Mawr consists of some or all of the following villages: Felindre, Bryntwood, Craigcefnparc, Garnswllt, Rhydypandy and rural uplands of Mawr. The ward is one of the most sparsely populated in Swansea, and it has the highest proportion of Welsh language speakers (38% of those over three years old at the 2011 census). Mawr was the second largest ward in Swansea by land area, and the largest community. Most of the community consists of rural farmland and open moorland.

==Local government==
Mawr elects a community council of 12 members (with one vacancy in 2016), though in 2015 the council was found to be performing its duties inadequately and not addressing the problems identified in a 2011 report.

===2022 boundary changes===
Until 2022 Mawr was an electoral ward to Swansea Council. Following a local government ward boundary review, at the 2022 local elections the Mawr ward ceased to exist, with the area absorbed into the neighbouring wards of Clydach, Llangyfelach and Pontarddulais.
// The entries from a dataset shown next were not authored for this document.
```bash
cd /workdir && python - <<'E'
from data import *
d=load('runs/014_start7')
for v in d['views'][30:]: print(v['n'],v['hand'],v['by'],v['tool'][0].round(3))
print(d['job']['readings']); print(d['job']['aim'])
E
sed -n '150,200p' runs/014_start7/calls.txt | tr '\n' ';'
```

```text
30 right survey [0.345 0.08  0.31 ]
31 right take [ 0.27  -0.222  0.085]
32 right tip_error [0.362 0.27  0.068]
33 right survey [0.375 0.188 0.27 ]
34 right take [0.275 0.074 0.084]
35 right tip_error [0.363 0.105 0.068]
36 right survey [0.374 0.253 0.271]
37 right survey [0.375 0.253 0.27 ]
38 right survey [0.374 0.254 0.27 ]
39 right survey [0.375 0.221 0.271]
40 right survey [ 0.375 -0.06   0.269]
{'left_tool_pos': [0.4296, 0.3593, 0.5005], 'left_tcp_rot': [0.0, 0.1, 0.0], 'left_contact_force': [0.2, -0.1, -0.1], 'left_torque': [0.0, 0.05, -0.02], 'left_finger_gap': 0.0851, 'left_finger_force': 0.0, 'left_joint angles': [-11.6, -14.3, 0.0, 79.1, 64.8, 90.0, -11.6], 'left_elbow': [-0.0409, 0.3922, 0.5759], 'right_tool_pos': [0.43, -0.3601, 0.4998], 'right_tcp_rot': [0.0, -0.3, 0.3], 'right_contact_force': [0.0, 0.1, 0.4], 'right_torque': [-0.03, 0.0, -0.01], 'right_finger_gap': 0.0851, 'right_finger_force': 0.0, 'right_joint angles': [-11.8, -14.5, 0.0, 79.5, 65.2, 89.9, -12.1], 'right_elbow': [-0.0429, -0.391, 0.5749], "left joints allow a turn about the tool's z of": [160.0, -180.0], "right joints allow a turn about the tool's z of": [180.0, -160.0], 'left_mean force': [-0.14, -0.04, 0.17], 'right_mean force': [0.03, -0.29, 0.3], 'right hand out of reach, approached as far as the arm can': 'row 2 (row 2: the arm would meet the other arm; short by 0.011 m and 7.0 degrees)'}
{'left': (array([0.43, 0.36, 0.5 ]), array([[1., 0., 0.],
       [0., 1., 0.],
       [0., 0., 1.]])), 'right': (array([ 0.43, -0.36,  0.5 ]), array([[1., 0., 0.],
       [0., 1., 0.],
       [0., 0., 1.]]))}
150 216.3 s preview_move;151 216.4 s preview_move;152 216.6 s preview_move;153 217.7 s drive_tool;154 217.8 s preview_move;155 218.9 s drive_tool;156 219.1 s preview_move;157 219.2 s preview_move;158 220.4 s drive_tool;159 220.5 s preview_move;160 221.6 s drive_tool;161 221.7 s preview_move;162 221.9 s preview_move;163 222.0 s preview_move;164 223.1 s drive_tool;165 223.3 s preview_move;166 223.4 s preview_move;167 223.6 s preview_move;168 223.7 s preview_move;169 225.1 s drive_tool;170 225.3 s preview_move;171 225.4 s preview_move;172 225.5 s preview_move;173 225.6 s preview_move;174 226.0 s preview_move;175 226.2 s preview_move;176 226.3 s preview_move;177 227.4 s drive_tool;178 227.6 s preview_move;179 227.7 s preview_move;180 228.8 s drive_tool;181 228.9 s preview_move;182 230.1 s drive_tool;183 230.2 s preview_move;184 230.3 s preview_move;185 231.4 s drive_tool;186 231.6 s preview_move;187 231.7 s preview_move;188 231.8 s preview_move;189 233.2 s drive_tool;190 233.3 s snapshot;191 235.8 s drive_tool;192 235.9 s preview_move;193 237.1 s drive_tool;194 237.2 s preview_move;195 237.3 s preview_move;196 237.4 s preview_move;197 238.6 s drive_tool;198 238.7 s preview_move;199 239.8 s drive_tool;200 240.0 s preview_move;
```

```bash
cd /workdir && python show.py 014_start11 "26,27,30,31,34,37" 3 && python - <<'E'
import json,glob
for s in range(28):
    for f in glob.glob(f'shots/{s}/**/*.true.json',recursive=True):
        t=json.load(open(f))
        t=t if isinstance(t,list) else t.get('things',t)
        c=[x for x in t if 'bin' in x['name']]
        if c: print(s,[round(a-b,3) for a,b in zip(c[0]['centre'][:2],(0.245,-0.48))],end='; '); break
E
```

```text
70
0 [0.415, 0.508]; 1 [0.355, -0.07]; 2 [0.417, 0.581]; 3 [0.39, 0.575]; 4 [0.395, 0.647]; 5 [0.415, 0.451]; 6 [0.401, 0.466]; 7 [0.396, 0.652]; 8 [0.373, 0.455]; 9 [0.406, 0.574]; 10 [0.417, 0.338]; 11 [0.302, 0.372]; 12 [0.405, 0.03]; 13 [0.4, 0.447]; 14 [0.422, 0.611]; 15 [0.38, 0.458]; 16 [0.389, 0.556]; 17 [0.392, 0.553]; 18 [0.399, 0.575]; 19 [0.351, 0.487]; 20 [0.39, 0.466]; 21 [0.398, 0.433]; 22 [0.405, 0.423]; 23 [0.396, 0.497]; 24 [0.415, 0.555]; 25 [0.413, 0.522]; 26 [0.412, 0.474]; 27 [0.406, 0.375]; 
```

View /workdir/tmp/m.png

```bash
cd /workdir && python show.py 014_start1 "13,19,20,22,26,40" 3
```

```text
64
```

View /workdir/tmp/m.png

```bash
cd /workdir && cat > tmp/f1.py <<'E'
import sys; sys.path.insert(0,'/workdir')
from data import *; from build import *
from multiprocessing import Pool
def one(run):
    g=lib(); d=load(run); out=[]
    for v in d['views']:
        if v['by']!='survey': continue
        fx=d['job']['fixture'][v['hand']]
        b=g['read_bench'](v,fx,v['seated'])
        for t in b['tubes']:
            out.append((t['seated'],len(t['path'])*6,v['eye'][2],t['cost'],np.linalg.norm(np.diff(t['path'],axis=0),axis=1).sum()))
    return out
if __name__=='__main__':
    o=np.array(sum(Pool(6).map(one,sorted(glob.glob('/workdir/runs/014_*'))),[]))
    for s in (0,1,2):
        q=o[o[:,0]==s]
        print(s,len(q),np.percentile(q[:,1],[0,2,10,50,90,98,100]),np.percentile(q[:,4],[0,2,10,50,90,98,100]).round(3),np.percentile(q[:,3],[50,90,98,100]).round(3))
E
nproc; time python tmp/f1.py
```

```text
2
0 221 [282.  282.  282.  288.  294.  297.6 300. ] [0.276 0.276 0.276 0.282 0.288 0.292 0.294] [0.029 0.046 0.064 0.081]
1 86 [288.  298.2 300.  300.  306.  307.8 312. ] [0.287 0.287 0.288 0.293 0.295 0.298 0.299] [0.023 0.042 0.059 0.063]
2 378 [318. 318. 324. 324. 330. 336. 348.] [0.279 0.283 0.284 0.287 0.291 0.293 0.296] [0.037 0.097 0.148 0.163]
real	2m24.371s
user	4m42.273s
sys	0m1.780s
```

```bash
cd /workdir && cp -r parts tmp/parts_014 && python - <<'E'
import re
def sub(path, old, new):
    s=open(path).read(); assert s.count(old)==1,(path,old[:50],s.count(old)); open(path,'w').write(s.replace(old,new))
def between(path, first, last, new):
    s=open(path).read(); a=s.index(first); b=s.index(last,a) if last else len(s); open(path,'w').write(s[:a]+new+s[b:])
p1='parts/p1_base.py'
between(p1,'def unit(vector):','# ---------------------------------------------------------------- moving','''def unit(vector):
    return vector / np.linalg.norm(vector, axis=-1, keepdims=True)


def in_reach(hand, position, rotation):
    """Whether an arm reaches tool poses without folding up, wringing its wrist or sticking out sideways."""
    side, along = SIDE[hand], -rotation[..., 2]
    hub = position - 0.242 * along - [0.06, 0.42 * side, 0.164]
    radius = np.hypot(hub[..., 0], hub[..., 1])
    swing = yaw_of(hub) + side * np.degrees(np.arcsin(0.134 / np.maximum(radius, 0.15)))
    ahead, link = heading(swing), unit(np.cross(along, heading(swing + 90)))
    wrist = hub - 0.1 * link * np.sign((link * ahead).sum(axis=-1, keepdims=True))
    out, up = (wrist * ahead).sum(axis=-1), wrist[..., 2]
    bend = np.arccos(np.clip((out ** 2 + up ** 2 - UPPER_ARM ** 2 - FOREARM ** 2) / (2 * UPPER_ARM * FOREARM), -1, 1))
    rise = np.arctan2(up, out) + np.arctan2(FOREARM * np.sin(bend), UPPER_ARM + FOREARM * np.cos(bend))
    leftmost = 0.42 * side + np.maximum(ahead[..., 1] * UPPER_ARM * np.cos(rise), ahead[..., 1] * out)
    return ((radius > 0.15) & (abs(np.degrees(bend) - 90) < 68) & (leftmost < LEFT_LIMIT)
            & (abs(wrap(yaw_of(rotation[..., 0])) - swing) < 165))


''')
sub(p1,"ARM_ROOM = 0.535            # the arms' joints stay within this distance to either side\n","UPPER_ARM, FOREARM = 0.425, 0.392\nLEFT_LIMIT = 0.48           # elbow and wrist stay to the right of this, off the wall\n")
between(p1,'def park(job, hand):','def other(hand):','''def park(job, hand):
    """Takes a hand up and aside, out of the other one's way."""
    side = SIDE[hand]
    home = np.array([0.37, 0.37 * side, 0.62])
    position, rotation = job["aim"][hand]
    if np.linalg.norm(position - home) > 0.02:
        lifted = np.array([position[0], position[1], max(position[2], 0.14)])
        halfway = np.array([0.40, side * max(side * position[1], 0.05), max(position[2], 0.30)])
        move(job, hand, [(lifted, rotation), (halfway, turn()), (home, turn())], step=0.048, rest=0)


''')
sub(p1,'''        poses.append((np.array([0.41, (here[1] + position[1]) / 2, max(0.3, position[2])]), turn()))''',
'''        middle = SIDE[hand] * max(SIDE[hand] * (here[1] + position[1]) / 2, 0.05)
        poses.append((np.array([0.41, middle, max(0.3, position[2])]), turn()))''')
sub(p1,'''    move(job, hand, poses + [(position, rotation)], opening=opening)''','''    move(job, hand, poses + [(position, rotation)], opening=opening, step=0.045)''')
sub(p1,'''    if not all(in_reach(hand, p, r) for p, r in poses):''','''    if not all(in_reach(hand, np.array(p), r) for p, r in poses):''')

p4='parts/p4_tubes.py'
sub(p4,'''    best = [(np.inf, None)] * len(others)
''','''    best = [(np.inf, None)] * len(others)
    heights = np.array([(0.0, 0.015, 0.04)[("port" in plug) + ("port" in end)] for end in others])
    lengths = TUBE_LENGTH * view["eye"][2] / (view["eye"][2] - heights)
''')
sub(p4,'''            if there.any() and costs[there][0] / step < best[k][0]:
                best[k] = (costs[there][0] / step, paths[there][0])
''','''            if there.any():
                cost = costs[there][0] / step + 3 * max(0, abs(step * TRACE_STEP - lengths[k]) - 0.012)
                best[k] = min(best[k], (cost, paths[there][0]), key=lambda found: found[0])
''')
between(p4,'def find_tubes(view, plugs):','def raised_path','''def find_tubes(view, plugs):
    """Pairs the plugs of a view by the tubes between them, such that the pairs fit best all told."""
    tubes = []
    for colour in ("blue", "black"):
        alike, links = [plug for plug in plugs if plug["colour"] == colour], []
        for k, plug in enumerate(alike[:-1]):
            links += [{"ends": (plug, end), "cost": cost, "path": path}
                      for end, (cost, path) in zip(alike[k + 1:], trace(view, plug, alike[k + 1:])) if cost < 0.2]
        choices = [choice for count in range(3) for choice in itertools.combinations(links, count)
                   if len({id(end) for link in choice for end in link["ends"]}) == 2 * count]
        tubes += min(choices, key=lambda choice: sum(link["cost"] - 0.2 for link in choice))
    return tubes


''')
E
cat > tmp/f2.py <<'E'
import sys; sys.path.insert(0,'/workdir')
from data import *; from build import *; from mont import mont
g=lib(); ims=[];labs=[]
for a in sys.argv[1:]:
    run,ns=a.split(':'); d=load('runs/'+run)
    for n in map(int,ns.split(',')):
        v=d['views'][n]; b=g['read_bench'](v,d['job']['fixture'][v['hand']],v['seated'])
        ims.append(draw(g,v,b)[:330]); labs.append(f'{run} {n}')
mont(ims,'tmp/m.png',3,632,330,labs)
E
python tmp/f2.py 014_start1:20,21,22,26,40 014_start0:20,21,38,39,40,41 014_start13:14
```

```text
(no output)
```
===2012 local council elections===
In the 2012 local council elections, the voter turnout for Mawr was 44.82%. The results were:

| Candidate | Party | Votes | Status |
|---|---|---|---|
| Ioan Richard | The People's Representative | 295 | The People's Representative hold |
| Rhys Aeron Jones | Labour | 213 |  |
| Linda Mary Frame | Plaid Cymru | 149 |  |

==Lliw Reservoirs country park==
There are two man-made reservoirs near the village of Felindre, in the Lliw valley, called the Lower Lliw Reservoir and the Upper Lliw Reservoir. The reservoirs are managed by Welsh Water. The surrounding countryside is open to the public for recreational purposes.

The Lower Lliw Reservoir (or Felindre Reservoir) was originally opened in 1863 to provide water for Swansea and the surrounding area; it cost £160,000 to create. The Upper Lliw Reservoir opened in 1892 and cost £116,000 to build. The Lower Lliw Reservoir was reconstructed between 1976 and 1978, including a new rockfill dam, new overflow spillway and new pumping station.